Bruna Braga Silveira (*)
Em uma dessas manhãs, meu filho, que está descobrindo o mundo e encantado por brincadeiras de achar e esconder, encontrou meus livros e cds, em uma parte do armário da sala. Eis que, após explorar os meus tesouros com a minha supervisão – é claro -, me entrega um exemplar de Pedagogia da Autonomia, de Paulo Freire. Eu sorri. Meu filho também.
Ele voltou às suas descobertas e eu abri o livro, saudosa, lembrando de quando pedi para minha mãe comprá-lo. Eu, na época, estava no final de meu primeiro ano de faculdade e ainda não tinha completado os meus tão esperados 18 anos. Mas aquele livro me pegou. Nem sei quantas vezes o li e o mencionei em meus trabalhos acadêmicos. Ele sempre fez muito sentido para mim. Depois dessas lembranças, olhei novamente para o livro com carinho e atenção, e descobri, na última página, a citação que usei em meu trabalho de conclusão de curso, uma frase de Rubem Alves, que diz assim: “Ensinar é um exercício de imortalidade. De alguma forma continuamos a viver naqueles cujos olhos aprenderam a ver o mundo pela magia da nossa palavra. O professor, assim, não morre jamais” (**).
Ah, a palavra! Tão cheia de sons, sentidos e significados! Palavra, unidade da língua escrita situada entre dois espaços em branco. Palavra, que se projeta em nossas mentes em cores, gestos, imagens e cheiros. Palavra que acalma, dá força, encoraja e demonstra carinho. Quanto poder tem a palavra, podendo ainda significar que se assume um compromisso quando é dada, ou que se passa a vez quando é cedida. Ao se ensinar uma palavra, quanta responsabilidade se tem. Agradeço aos professores que cruzaram por minha trajetória escolar e pelas palavras que me ofertaram.
A palavra é o instrumento do professor: ela evoca, convoca e convida a pensar. O professor, com sua palavra, não é entretenimento, mas leva ao riso, ao encantamento e à reflexão. A palavra do professor acolhe, alimenta e torna leitor. Palavra é poesia. É presente. É potência. É ponte.
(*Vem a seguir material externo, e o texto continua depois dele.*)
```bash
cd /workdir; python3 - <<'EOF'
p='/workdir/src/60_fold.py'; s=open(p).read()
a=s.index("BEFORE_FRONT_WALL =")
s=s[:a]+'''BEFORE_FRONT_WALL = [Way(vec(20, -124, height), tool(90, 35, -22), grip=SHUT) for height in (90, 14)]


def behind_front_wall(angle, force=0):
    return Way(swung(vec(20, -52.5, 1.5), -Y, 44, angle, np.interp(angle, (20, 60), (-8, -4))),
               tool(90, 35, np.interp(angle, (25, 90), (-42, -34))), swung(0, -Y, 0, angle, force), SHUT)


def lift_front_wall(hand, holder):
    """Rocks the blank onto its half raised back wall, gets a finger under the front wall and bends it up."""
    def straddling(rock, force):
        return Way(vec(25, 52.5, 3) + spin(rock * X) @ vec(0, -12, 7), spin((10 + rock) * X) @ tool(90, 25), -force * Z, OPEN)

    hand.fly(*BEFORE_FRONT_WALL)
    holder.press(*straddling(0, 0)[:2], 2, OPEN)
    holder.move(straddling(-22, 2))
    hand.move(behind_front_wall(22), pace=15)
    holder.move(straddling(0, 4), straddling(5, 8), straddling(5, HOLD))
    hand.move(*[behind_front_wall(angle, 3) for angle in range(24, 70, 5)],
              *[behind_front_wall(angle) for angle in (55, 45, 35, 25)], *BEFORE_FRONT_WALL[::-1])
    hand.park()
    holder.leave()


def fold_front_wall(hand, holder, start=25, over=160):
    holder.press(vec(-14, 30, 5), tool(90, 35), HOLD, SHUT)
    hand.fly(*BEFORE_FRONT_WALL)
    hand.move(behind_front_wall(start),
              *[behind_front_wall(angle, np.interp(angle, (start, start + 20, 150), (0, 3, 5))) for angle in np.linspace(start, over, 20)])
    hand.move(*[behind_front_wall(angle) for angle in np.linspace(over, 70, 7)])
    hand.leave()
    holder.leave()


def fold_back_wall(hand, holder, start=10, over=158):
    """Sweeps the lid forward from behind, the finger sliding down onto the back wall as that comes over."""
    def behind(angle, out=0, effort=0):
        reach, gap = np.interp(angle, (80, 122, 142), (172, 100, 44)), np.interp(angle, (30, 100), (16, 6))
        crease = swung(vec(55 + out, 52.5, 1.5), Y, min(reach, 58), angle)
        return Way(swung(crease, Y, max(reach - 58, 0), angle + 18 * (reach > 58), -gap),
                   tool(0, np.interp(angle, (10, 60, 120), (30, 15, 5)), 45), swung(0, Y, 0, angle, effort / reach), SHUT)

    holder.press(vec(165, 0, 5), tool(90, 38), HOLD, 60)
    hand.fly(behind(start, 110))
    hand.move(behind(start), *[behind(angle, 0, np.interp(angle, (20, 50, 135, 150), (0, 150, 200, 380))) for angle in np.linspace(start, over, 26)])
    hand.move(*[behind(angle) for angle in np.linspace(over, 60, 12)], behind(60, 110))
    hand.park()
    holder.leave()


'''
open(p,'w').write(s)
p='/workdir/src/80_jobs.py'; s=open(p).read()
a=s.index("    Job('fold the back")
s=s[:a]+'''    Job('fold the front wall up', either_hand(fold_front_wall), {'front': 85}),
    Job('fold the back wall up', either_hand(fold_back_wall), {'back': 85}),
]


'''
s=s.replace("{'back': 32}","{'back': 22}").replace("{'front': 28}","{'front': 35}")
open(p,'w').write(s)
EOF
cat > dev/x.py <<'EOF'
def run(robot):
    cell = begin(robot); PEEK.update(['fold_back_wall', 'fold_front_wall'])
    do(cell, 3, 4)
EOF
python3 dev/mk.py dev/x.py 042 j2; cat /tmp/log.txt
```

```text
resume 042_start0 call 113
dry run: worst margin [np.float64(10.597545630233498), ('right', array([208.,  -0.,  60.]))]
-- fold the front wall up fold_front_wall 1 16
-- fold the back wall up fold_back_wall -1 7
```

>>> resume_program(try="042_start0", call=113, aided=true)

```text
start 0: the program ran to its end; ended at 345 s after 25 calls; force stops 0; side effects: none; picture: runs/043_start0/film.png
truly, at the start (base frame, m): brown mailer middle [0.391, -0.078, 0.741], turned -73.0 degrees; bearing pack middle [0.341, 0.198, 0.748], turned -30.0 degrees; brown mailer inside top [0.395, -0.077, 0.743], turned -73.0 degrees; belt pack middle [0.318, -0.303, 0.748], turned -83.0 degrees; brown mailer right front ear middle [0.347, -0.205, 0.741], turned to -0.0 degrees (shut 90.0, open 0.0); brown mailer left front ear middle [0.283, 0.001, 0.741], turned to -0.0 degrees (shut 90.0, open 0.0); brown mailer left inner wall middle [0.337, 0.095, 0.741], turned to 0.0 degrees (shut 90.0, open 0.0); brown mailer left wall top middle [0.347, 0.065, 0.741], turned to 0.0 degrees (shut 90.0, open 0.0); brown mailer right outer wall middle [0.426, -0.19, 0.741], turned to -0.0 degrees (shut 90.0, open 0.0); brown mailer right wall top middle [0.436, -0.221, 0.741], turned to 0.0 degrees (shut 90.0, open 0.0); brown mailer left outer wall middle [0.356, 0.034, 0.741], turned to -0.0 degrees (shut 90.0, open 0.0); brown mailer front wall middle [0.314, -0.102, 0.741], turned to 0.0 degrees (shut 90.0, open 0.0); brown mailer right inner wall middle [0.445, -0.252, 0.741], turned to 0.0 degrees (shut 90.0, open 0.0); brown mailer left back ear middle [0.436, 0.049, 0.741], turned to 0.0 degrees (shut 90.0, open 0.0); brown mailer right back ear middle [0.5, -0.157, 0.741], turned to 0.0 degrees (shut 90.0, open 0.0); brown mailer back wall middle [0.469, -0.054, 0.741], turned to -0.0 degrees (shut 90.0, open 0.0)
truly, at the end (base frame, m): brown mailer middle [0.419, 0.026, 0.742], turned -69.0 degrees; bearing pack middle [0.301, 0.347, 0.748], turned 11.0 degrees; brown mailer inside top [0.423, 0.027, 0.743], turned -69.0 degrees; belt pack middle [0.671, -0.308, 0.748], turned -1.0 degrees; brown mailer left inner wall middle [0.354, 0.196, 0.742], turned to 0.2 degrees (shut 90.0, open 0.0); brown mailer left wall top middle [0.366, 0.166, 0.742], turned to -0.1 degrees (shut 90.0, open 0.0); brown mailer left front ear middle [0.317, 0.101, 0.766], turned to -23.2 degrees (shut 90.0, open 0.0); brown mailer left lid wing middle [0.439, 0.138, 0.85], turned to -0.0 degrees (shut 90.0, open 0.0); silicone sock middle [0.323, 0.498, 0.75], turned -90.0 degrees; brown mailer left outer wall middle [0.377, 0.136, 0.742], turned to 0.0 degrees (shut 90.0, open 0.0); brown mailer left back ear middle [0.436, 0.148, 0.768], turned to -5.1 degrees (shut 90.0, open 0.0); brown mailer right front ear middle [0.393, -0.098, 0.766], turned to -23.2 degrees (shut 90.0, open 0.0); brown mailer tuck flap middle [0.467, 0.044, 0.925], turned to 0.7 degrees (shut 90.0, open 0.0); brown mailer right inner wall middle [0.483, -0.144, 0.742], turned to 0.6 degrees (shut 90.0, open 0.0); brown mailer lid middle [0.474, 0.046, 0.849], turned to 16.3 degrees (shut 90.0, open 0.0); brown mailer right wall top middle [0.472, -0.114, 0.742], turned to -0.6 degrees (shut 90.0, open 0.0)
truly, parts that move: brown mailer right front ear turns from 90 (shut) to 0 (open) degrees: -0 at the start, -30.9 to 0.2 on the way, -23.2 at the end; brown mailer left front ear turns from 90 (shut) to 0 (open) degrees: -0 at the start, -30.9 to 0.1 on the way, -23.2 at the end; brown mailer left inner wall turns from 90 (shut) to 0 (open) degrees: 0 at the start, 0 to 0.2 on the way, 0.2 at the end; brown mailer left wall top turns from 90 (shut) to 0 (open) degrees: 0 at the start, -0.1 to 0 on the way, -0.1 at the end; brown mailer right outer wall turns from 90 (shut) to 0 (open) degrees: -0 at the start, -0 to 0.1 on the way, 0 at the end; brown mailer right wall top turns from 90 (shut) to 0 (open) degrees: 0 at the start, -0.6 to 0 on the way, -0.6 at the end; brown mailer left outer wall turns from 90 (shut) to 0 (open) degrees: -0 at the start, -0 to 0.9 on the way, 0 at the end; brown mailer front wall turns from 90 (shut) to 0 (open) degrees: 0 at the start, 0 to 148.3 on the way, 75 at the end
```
O que parece óbvio para o adulto não é óbvio para uma criança que constrói conhecimento e se desenvolve a partir de suas experiências e observação do mundo. Por isso, é importante munir as crianças de histórias, poesia e universo simbólico; dar bagagem emocional e existencial a elas – e isso acontece através da palavra do adulto.
As crianças se apropriam da palavra através das experiências vividas e compartilhadas, e com elas constroem sua existência. Na infância há, especialmente, as brincadeiras, as histórias, as cantigas, as investigações e a construção de vínculos e relações. O professor, ao oferecer sua palavra às crianças, torna-se parte de uma rede de relações de poder que formam suas subjetividades. Que poder tem a palavra do professor!
Palavra é alimento e conduz a criança em seu desenvolvimento. Ela tem força e, por meio dela, se constroem memórias afetivas. Palavra é ponte para o afeto, para a escuta sensível, para o encantamento pela literatura e pelo aprender. Palavra é resistência, é o não se calar porque sempre há um outro ponto de vista. A palavra do professor dá voz ao protagonismo de cada criança para, juntos, construírem uma narrativa coletiva. Pensar a infância como uma crítica constante da adultez permite ao professor que ele se reinvente, reflita sobre sua prática e sobre a importância das palavras que irão atravessar a infância de cada criança.
Ao encontrar meus tesouros no armário da sala, meu filho provocou em mim epifania. Talvez eu já acreditasse em todo o poder que a palavra do professor tem, mas foi nessa ocasião que vivi essa reflexão de forma intensa e emocional. Nós passamos aquela manhã assim: explorando e brincando com meus livros e cds, compartilhando risos e sorrisos e alimentando-nos de palavras, envoltos pelo afeto que construímos em nosso cotidiano.
(*) Professora do Grupo 5, na educação infantil da Projeto.
(**) Em “A alegria de ensinar”, 3ª edição, Ars Poetica Editora LTDA. 1994.